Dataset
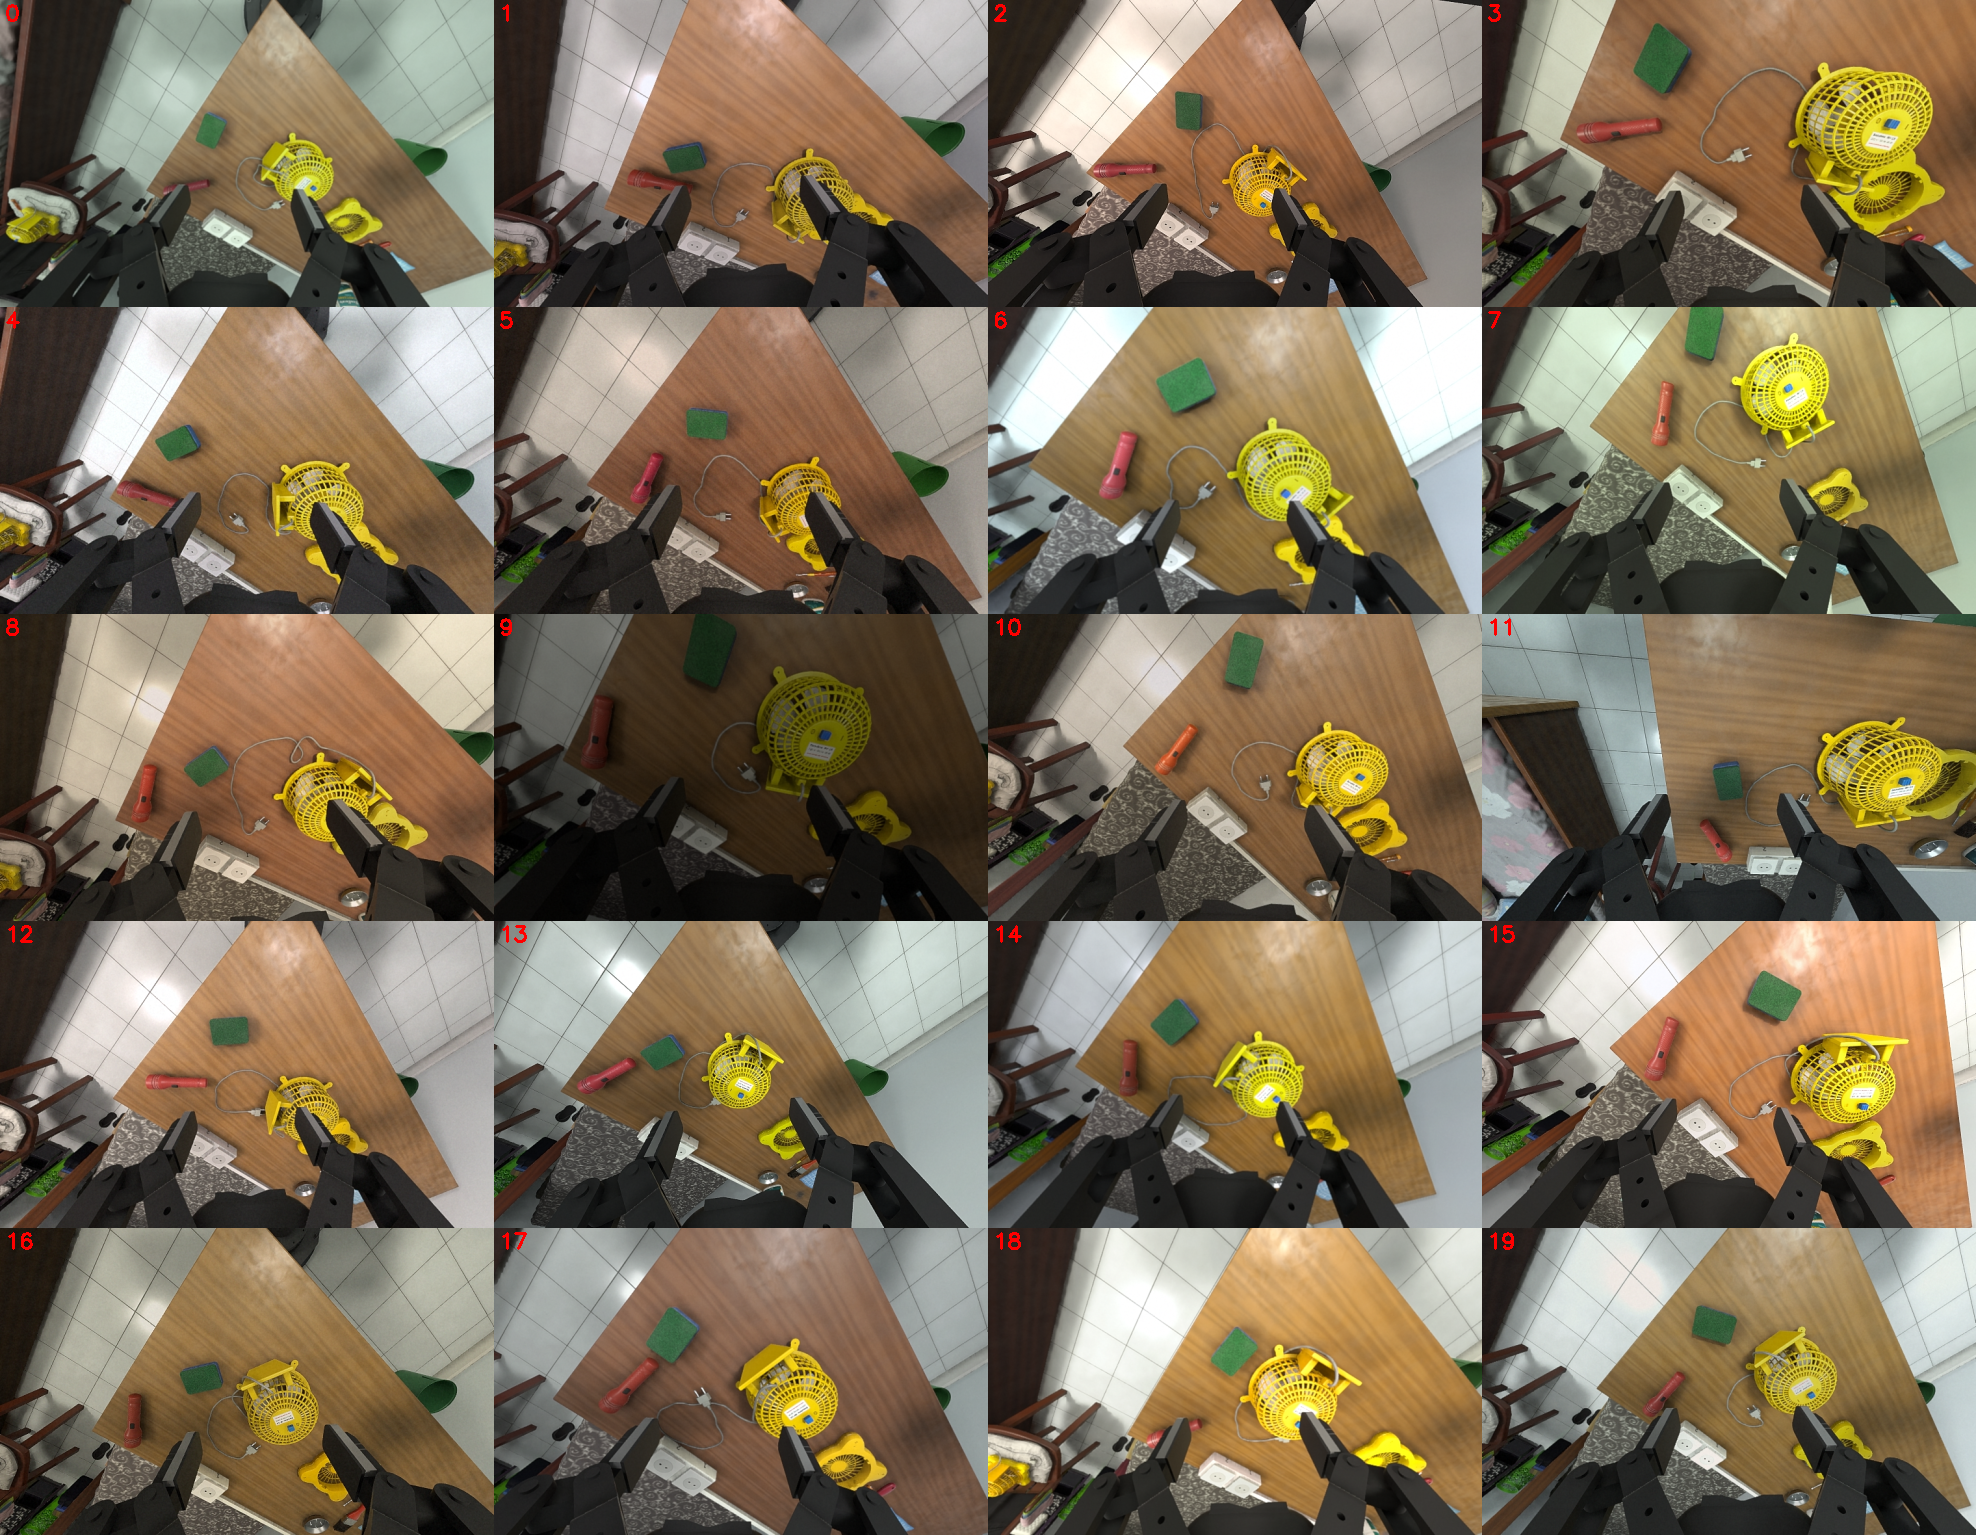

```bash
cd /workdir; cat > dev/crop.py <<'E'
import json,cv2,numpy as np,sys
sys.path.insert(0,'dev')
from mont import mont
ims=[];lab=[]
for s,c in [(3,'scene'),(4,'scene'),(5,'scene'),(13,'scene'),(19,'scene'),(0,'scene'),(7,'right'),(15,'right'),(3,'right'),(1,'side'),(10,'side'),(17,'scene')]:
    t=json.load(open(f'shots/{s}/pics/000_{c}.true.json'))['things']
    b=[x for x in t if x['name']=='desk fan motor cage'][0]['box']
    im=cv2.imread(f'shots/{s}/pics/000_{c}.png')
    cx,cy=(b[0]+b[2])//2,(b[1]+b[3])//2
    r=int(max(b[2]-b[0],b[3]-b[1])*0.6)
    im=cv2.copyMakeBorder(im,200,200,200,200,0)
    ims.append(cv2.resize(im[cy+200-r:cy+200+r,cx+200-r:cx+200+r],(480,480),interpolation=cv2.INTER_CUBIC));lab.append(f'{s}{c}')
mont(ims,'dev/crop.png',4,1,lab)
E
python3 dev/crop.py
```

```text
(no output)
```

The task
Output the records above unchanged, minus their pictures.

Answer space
```bash
cd /workdir; cat > dev/crop.py <<'E'
import json,cv2,numpy as np,sys
sys.path.insert(0,'dev')
from mont import mont
ims=[];lab=[]
for s,c in [(3,'scene'),(4,'scene'),(5,'scene'),(13,'scene'),(19,'scene'),(0,'scene'),(7,'right'),(15,'right'),(3,'right'),(1,'side'),(10,'side'),(17,'scene')]:
    t=json.load(open(f'shots/{s}/pics/000_{c}.true.json'))['things']
    b=[x for x in t if x['name']=='desk fan motor cage'][0]['box']
    im=cv2.imread(f'shots/{s}/pics/000_{c}.png')
    cx,cy=(b[0]+b[2])//2,(b[1]+b[3])//2
    r=int(max(b[2]-b[0],b[3]-b[1])*0.6)
    im=cv2.copyMakeBorder(im,200,200,200,200,0)
    ims.append(cv2.resize(im[cy+200-r:cy+200+r,cx+200-r:cx+200+r],(480,480),interpolation=cv2.INTER_CUBIC));lab.append(f'{s}{c}')
mont(ims,'dev/crop.png',4,1,lab)
E
python3 dev/crop.py
```

```text
(no output)
```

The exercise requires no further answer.